India targeted for fossil fuel emissions

Bloomberg Businessweek reports that China became the first big developing country to make a deal with U.S. President Barack Obama last month when he went to China. Obama is scheduled to visit India next month.

The United Nations is holdings a climate meeting in Lima this week, and delegates want to see signs that Indian officials will make a pact similar to the one Chinese officials made with the U.S. president. If India steps into the pact as well, UN delegates hope other developing countries will take steps in the same direction as well

Indian Environment Minister Prakesh Javadekar made his first public comments on Tuesday in Lima. He explained their plan to spend at least $100 billion on sustainable energy like solar or wind. However, he neglected to say when they will spend that money or how they will fund their planned clean energy projects.

Limiting global pollution

The UN conference is aimed at setting some guidelines for countries to sign an agreement in Paris next year. The agreement would place limits on worldwide pollution for the purpose of halting or at least slowing down global warning. Proponents of the agreement say India’s fossil fuel emissions will likely double by 2020, which is why it’s so important for India to be part of the broader push to cut back on emissions.

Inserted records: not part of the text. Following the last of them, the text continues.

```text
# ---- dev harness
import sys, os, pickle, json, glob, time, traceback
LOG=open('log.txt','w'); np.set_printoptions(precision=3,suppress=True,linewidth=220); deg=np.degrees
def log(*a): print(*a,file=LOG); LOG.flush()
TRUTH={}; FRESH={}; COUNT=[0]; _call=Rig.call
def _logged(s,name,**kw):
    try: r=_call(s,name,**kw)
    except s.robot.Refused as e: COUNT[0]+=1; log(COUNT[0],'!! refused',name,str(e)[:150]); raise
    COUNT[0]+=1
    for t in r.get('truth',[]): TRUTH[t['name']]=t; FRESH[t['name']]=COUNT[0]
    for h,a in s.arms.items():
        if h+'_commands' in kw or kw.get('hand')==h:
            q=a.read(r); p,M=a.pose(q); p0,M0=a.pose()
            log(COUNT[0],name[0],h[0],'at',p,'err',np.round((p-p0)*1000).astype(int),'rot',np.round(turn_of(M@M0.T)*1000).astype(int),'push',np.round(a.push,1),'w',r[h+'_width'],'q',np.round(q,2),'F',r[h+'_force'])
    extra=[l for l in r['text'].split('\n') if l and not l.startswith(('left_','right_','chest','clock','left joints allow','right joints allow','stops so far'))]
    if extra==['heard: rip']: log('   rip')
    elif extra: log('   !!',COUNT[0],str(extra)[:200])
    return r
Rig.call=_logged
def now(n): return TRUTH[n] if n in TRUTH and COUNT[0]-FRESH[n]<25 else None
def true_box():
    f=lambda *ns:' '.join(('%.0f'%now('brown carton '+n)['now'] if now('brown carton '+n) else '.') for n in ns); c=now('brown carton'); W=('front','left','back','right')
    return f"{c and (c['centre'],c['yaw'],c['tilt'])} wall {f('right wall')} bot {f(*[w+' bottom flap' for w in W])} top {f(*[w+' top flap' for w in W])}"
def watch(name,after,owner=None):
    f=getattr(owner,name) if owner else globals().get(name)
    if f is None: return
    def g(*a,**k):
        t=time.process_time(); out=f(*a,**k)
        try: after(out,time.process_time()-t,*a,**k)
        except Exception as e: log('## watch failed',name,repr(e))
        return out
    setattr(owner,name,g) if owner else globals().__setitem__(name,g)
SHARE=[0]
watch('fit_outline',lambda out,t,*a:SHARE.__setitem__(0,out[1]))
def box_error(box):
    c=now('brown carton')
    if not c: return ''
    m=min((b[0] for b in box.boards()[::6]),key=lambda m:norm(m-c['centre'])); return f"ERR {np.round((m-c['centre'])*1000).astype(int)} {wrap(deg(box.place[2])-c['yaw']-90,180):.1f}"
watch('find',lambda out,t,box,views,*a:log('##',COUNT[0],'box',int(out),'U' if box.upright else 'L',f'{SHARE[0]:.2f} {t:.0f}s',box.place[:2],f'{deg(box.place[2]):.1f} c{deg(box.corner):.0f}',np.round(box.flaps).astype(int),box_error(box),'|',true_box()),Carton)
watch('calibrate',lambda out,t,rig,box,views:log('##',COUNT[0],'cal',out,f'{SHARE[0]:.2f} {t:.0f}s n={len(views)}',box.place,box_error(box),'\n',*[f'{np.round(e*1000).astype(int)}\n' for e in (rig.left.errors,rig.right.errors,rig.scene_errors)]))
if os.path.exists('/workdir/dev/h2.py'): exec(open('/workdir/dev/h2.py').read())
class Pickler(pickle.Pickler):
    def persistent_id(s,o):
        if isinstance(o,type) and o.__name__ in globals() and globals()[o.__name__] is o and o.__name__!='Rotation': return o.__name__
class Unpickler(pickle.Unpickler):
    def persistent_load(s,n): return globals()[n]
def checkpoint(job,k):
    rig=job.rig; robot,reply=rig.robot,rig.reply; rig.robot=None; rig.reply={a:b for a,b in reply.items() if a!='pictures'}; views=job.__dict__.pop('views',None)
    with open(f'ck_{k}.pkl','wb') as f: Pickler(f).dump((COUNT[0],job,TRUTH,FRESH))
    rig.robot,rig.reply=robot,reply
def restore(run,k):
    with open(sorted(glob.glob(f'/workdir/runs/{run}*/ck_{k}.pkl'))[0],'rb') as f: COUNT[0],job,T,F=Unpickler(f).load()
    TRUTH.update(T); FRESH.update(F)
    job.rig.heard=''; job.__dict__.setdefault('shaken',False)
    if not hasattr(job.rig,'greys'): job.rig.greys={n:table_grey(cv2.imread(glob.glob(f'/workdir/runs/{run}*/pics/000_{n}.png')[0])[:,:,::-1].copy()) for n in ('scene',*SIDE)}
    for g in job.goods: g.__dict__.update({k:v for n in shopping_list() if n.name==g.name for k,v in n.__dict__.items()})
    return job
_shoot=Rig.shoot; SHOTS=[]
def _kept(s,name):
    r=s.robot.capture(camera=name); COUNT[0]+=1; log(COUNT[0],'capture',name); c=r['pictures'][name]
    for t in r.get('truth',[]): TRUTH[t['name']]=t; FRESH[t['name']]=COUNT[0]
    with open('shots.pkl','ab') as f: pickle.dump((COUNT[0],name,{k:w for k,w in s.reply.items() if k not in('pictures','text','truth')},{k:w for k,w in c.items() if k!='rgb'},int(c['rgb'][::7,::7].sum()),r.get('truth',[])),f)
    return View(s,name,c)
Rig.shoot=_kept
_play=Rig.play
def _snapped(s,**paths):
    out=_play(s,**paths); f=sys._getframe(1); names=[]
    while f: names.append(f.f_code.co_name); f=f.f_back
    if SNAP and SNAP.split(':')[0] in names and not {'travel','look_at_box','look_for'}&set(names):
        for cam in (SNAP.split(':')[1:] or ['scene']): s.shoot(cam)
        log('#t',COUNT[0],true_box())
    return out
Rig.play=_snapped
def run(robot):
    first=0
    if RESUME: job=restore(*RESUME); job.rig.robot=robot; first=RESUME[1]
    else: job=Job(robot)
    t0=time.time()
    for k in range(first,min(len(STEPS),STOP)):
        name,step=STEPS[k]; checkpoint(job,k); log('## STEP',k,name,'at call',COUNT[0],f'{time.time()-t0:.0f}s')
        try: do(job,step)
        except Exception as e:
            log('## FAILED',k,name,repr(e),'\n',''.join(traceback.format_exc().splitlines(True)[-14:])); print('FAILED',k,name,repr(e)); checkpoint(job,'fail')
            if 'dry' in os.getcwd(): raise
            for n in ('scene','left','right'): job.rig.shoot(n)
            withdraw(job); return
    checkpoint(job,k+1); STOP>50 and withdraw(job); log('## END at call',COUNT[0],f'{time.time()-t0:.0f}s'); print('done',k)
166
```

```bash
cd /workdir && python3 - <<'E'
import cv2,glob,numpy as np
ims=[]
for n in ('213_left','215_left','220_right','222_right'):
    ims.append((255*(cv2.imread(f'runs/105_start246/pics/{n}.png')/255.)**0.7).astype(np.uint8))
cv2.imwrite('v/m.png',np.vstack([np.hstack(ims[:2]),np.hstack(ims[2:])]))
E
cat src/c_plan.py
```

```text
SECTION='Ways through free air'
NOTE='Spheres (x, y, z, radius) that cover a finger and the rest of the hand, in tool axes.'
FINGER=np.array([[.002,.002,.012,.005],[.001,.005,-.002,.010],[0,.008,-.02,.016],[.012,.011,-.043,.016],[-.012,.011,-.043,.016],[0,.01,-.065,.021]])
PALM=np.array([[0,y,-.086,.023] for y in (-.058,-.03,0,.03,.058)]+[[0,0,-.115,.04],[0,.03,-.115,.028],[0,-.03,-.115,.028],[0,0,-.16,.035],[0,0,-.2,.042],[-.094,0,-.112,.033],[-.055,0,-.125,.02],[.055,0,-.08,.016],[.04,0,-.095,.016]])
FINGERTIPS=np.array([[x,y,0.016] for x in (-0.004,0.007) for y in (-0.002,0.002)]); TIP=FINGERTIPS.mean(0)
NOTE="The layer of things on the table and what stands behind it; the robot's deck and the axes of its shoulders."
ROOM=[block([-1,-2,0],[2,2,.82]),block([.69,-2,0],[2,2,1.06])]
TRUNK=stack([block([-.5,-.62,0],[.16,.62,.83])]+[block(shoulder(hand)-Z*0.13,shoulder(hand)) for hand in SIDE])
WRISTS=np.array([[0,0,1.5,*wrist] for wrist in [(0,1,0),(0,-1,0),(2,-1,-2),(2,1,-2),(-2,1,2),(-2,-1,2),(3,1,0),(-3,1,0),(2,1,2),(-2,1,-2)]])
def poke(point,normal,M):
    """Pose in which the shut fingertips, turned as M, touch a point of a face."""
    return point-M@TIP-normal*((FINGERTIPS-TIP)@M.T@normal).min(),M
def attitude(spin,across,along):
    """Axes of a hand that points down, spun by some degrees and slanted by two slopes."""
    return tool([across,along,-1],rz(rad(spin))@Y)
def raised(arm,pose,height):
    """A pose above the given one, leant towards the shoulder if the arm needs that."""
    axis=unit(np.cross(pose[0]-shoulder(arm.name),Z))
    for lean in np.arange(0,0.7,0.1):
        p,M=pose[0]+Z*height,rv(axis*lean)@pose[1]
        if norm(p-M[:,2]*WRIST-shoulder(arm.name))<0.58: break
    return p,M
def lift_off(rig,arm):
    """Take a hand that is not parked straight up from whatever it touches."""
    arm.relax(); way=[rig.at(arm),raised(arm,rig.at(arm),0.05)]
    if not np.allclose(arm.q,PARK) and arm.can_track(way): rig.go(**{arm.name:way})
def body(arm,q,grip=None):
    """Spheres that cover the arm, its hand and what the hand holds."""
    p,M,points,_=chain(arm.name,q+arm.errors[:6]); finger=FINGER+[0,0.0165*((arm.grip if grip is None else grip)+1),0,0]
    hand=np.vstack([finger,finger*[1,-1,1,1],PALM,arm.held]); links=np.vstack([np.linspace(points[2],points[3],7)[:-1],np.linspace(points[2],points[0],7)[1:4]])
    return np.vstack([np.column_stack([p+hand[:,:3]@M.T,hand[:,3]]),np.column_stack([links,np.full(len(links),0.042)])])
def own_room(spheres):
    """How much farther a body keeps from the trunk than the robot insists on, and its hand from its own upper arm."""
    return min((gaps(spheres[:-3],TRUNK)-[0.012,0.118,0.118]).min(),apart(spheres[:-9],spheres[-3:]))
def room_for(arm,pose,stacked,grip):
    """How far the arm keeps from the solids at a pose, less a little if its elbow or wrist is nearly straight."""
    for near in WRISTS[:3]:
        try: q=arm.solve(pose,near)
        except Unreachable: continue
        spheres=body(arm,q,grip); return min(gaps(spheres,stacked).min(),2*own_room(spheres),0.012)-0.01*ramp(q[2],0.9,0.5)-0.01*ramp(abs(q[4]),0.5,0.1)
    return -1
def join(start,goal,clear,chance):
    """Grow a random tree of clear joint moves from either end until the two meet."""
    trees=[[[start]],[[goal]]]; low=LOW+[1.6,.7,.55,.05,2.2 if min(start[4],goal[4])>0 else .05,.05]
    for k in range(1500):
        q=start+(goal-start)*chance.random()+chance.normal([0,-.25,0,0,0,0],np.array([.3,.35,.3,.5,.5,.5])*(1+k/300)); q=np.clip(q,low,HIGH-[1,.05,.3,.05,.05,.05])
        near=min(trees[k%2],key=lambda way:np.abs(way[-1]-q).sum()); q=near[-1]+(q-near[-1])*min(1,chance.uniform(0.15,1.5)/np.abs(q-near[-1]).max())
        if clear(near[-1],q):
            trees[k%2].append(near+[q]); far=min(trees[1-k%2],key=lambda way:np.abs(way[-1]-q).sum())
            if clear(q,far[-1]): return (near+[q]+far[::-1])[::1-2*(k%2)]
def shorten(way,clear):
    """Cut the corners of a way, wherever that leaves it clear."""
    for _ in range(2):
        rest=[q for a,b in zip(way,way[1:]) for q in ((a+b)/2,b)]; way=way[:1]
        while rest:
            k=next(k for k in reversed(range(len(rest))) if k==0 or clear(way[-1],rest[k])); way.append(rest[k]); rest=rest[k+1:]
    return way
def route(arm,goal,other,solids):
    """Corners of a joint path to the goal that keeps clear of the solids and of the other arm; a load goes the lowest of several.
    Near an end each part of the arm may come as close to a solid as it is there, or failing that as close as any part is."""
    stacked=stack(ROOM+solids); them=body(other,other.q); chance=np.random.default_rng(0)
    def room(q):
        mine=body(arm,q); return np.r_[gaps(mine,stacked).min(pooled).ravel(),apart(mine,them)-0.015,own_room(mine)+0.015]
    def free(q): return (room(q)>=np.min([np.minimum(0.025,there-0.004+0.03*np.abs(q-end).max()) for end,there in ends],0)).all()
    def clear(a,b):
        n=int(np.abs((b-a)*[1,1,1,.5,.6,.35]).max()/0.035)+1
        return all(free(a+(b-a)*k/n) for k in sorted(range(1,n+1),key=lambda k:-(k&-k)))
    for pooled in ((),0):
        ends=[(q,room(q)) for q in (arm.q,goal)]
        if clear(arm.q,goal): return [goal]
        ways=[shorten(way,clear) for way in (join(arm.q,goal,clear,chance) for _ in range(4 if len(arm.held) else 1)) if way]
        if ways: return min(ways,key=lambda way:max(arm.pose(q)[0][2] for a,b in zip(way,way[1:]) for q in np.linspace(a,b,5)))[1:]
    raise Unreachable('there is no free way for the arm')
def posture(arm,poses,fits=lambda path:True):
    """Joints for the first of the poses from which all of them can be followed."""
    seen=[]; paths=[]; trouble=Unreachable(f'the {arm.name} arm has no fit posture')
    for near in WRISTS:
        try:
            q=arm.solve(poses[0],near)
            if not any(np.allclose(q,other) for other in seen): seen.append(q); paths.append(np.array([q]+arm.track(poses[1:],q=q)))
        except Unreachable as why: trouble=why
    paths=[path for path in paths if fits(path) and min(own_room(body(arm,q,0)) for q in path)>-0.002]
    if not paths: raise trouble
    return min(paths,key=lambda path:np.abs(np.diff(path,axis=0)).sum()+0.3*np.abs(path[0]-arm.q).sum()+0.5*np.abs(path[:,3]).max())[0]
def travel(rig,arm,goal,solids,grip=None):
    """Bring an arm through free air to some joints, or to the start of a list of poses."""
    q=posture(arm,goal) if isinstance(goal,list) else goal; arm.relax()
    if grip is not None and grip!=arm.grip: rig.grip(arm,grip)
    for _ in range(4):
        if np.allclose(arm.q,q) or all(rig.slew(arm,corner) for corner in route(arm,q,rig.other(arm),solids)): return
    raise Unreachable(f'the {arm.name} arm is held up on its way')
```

Javadekar said they already have “$3 million in the kitty” to help them cut back on emissions and that Prime Minister Narendra Modi will back more funds on the project. His remarks and a policy document that’s 22 pages long suggest India does plan to move away from using coal, which currently produces approximately 60% of India’s electricity.

India hesitates

Poverty is widespread in India, with approximately 30% of the nation’s residents getting by on no more than 75 cents per day. As a result, Indian lawmakers have been hesitant to sign up for the types of agreements Europe has already enacted as part of past climate deals.

Just last week, Javadekar said his nation’s pollution levels must keep increasing because the nation itself needs to grow. He said the burden on cutting emissions should be on the wealthier industrial nations that bear the most responsibility for global warming so that poorer countries can have “space for more development.”

The document India released in Lima listed at least $62 billion in planned projects related to cutting emissions. Included in the list is $1.4 billion for solar power, $5.75 billion in projects related to the water supply and $17 billion in projects for sustainable agriculture. The document also highlighted requirements for budgets in state climate-related programs adding up to $188.7 billion, although details on those projects were not provided.